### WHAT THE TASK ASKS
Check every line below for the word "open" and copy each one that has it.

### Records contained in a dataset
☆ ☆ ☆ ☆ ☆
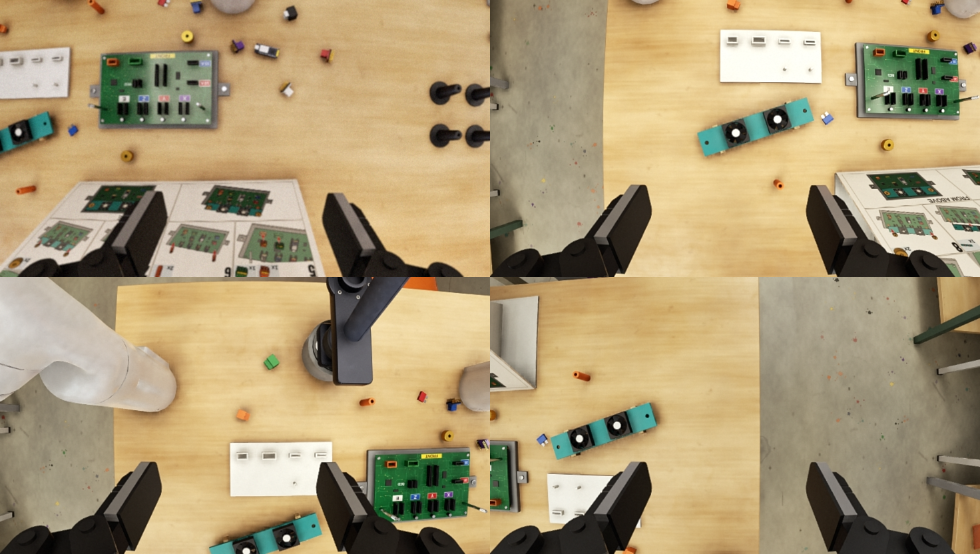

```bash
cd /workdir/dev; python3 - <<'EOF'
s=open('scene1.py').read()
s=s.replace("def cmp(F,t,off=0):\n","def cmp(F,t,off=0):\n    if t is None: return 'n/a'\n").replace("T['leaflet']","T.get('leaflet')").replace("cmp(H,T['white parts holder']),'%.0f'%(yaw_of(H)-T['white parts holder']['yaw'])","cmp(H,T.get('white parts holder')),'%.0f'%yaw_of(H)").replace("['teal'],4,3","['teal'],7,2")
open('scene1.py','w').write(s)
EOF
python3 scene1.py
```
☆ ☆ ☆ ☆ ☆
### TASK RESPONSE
s=open('scene1.py').read()
open('scene1.py','w').write(s)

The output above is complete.